Figuring RPM's from frequency

[alvin]

 Hi all

 I have a single phase 8 pole alt. At 10 Hz it is producing 1 amp. I don't have a tach. So would 10 Hz times 60 seconds divided by 8 poles
equal 75 RPM be right ? 

Thanks
Alvin

[frackers]

Do you mean 8 poles or 8 magnets. If 8 magnets then its 4 poles (pairs) so you're actually seeing 150rpm.

Just got my controller to read RPM accurately and my Piggott 10ft 6 pole (Otherpower stator) 24 volt machine is cutting in at 150rpm and just over 1kw at 280rpm. Information I've managed without for 3 years but interesting none the less

[ChrisOlson]

I have a single phase 8 pole alt. At 10 Hz it is producing 1 amp. I don't have a tach. So would 10 Hz times 60 seconds divided by 8 poles
equal 75 RPM be right ?

The formula is:
rpm = freq x 120 / # of poles

--
Chris

[alvin]

Thanks frackers and ChrisOlson for the response. It is 8 magnets and 8 coils. 150 rpm's sounds more like it. The most I've seen is 10 amps. I did not measure the frequency at that point, but it must not be linear.

This is my first attempt. Sticker shock from the NEO's led me to use microwave magnets on one disk and 2.5"X1/8" round neo on the other. 
Alvin

[rossw]

Thanks frackers and ChrisOlson for the response. It is 8 magnets and 8 coils. 150 rpm's sounds more like it. The most I've seen is 10 amps. I did not measure the frequency at that point, but it must not be linear.

Frequency is completely linear with RPM. Double the RPM and you must double the frequency.

Current won't be linear function of RPM when charging a battery though.

[ChrisOlson]

Current won't be linear function of RPM when charging a battery though.

Alvin, to add to what Ross said, you can calculate what  you should get for current vs rpm.

You need to know the internal resistance of your winding (either calculate it or measure it with a DLRO).  It's usually just about as accurate to calculate it if you know the length the windings and refer to a chart on resistance/Kft of the magnet wire.

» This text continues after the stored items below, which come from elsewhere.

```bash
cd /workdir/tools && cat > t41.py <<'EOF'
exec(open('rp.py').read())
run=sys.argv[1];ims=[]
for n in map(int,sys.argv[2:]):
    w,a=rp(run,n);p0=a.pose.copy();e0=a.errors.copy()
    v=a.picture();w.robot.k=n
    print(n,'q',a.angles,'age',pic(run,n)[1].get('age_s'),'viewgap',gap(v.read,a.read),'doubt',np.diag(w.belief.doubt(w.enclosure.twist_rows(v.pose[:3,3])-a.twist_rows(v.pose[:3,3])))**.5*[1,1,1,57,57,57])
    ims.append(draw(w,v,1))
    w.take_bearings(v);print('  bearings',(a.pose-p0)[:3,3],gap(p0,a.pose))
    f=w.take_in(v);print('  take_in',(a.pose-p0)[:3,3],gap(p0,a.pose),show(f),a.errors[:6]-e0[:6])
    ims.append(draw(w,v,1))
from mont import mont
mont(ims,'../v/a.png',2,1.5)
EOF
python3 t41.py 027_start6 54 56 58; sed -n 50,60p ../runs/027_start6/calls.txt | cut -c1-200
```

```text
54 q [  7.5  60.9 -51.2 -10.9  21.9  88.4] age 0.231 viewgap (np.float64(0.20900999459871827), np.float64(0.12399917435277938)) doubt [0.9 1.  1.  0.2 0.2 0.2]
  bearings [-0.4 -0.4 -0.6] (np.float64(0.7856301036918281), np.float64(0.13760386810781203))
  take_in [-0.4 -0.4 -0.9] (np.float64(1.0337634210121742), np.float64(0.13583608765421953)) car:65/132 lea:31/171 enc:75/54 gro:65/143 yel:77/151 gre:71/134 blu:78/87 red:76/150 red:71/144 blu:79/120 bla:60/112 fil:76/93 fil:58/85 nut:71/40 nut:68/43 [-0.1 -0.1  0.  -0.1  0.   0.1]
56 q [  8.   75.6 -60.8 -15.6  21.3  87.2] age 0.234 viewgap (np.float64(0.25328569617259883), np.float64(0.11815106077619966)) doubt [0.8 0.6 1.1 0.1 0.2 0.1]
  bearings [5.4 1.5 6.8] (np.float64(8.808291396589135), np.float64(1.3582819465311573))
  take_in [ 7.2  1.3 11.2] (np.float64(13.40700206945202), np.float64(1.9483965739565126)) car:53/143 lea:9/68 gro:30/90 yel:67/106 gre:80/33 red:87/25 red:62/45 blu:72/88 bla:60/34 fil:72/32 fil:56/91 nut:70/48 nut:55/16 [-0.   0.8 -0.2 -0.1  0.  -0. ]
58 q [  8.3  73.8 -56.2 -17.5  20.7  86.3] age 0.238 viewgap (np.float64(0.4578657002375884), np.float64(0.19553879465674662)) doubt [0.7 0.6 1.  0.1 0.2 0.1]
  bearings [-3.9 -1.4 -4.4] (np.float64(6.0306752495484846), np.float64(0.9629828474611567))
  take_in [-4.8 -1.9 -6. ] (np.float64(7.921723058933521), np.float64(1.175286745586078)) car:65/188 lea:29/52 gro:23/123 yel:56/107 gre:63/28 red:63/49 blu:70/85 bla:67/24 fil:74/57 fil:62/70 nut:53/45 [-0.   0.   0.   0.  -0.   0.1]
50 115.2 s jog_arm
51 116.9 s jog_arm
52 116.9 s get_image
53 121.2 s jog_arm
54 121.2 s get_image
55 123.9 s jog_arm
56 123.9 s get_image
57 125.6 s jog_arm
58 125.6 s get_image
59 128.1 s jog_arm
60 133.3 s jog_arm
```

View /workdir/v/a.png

The amount of open volts (with no load on the generator) at any particular rpm minus the loaded volts divided by the internal resistance of the winding will give you the amps the winding will deliver.  If you calculate this and graph it in your favorite spreadsheet application you will see that frequency is linear and increases in direct proportion to increases in speed.  The current, however, is not linear because the loss in the winding increases with the square of the current flowing in it.  The amount of loss in the winding is given by:
loss (in watts) = current (in amps) squared x resistance of the winding

If you calculate the loss in the winding with increase in current you can then calculate the power efficiency of the generator and graph it as well.  The power efficiency is the actual power (amps x volts) delivered by the winding, divided by the (actual power plus calculated I²R loss).

If you are a first time generator builder it is well worthwhile to actually do this in a spreadsheet and graph it, because it produces a better understanding of "how it works".
--
Chris

[kitestrings]

The formula is:
rpm = freq x 120 / # of poles

Alvin,

The formula I've used yields the same answer, but is:

rpm = freq (hz) x 60 / (# poles/2)

I suffer a bit from the CRS syndrom, so something that I find helpful is to start from known relationships.  A 60 hz, 2-pole motor is 3600 rpm, a 4-pole motor is 1800 rpm, a 6-pole motor would be 1200 rpm, etc. You can back into the formula from this starting point.  If you're on a 50 hz system, the common speeds will be: 2-pole, 3000 rpm, etc., but the formula is the same.

Chris, I like your explanation of calculating and plotting current based on stator resistance, and speed.  The modeling (what little) I've done is similar, but looking at the 'forcing voltage' over and above the nominal bank, and similarly calculating current (and I^2R losses).  If you have the generator to play with, I assume this is a more precise method, particularly for looking at efficiency.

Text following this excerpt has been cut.